A new item on your medical bill ― the “COVID” fee: The coronavirus pandemic has made the practice of health care more costly as providers must wear protective gear and sanitize equipment more often, even as they face declining revenue. Two groups of providers have been particularly hard hit: Dentists have lost billions since patients began postponing nonurgent dental care this spring, and assisted living facilities, grappling with lower overall demand, have also been forced to admit fewer residents to help stop the spread of infection. To address this financial shortfall, some health providers are turning directly to patients.

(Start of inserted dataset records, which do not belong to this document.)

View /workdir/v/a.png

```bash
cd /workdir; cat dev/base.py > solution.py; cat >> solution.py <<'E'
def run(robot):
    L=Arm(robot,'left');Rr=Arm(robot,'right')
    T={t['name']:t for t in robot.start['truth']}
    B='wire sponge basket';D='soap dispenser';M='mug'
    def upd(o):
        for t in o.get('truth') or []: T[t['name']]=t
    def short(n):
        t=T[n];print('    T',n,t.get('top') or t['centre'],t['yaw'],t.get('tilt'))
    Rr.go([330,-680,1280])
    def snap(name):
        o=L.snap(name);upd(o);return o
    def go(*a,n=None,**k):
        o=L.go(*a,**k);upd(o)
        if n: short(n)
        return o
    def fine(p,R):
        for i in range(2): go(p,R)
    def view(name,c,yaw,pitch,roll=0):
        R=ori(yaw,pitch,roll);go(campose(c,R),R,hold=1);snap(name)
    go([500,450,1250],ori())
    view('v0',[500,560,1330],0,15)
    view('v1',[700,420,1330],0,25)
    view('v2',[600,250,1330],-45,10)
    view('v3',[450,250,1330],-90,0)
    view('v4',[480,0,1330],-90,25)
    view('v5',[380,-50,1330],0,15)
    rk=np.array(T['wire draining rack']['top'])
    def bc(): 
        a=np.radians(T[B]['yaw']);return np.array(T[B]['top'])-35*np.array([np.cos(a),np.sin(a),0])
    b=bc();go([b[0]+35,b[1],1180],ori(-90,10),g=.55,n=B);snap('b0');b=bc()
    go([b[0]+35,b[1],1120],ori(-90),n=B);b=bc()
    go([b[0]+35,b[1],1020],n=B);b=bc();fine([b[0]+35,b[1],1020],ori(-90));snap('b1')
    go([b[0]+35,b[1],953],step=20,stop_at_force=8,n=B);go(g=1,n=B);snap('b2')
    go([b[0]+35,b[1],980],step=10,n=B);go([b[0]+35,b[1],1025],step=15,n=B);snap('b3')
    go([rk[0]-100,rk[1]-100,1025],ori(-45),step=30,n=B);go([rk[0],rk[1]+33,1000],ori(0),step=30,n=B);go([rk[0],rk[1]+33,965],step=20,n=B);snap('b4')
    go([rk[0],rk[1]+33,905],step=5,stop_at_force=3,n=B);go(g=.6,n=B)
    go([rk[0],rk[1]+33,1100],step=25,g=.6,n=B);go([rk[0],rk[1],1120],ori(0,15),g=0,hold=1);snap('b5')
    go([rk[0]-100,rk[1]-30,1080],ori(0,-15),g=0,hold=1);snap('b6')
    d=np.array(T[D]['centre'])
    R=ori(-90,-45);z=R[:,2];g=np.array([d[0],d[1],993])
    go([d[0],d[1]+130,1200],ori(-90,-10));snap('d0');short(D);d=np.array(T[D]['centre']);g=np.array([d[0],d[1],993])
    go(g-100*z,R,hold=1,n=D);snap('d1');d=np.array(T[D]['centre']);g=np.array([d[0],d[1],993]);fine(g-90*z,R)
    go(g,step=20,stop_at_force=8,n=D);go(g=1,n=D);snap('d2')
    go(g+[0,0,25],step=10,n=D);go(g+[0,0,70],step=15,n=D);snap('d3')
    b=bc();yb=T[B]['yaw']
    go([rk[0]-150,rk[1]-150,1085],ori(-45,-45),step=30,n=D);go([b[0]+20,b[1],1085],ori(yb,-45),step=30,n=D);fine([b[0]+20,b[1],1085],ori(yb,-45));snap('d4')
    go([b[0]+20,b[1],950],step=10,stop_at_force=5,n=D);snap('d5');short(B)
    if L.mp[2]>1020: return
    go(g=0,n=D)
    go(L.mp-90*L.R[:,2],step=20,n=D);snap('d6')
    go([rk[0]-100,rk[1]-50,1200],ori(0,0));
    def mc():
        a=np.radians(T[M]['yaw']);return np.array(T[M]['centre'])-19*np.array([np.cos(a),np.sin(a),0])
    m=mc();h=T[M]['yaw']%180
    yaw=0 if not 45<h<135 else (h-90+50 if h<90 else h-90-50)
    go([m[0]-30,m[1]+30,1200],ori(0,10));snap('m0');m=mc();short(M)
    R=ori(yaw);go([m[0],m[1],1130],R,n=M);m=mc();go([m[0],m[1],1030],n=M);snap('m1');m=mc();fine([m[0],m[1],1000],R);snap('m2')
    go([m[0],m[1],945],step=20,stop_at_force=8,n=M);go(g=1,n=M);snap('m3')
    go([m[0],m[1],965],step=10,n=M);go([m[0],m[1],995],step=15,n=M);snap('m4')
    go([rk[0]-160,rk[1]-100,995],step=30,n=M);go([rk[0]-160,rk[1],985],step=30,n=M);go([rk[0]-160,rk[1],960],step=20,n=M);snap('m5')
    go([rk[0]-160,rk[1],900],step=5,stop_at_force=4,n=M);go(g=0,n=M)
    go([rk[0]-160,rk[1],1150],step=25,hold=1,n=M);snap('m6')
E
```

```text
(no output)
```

Surprise “COVID” and “PPE” fees have turned up across the country, in bills examined by The New York Times.
Management company owned by Jared Kushner files to evict hundreds of families as moratoriums expire: Westminster Management, an apartment company owned in part by White House senior adviser Jared Kushner, has submitted hundreds of eviction filings in court against tenants with past due rent during the pandemic, according to interviews with more than a dozen tenants and a review of hundreds of the company’s filings. A state eviction moratorium currently bars Maryland courts from removing tenants from their homes, and a federal moratorium offers renters additional protection. But like other landlords around the country, Westminster has been sending letters to tenants threatening legal fees and then filing eviction notices in court ― a first legal step toward removing tenants. Those notices are now piling up in local courthouses as part of a national backlog of tens of thousands of cases that experts warn could lead to a surge in displaced renters across the country as eviction bans expire and courts resume processing cases.
Already hit hard by the pandemic, Native Americans faced major obstacles to vote: COVID-19 has disproportionately hit Native Americans, adding to a long list of obstacles to voting in many tribal communities: high rates of poverty, long distances to polling places, limited access to transportation, slow and/or limited U.S. Postal Service delivery, and voter registration and voter ID laws that don’t recognize nontraditional addresses on tribal land. Some traditional turnout efforts, such as carpooling or offering bus rides to the polls, weren’t possible this year because of the pandemic. The lessons organizers have learned this year could renew efforts to dismantle some of the longstanding barriers that Native Americans face at the ballot box.
A new Hippocratic oath asks doctors to fight racial injustice and misinformation: First-year medical student Sean Sweat “didn’t want to tiptoe around” issues of race when she sat down with 11 of her classmates to write a new version of the medical profession’s venerable Hippocratic oath. “We start our medical journey amidst the COVID-19 pandemic and a national civil rights movement reinvigorated by the killings of Breonna Taylor, George Floyd and Ahmaud Arbery,” begins the alternate version of the oath, rewritten for the class of 2024 at the University of Pittsburgh School of Medicine. It continues: “We honor the 700,000+ lives lost to COVID-19, despite the sacrifices of health care workers.” Sweat and the other incoming first-year medical students recited this newly penned pledge, along with a traditional version of the Hippocratic oath, as part of orientation activities during their first week of medical school this fall.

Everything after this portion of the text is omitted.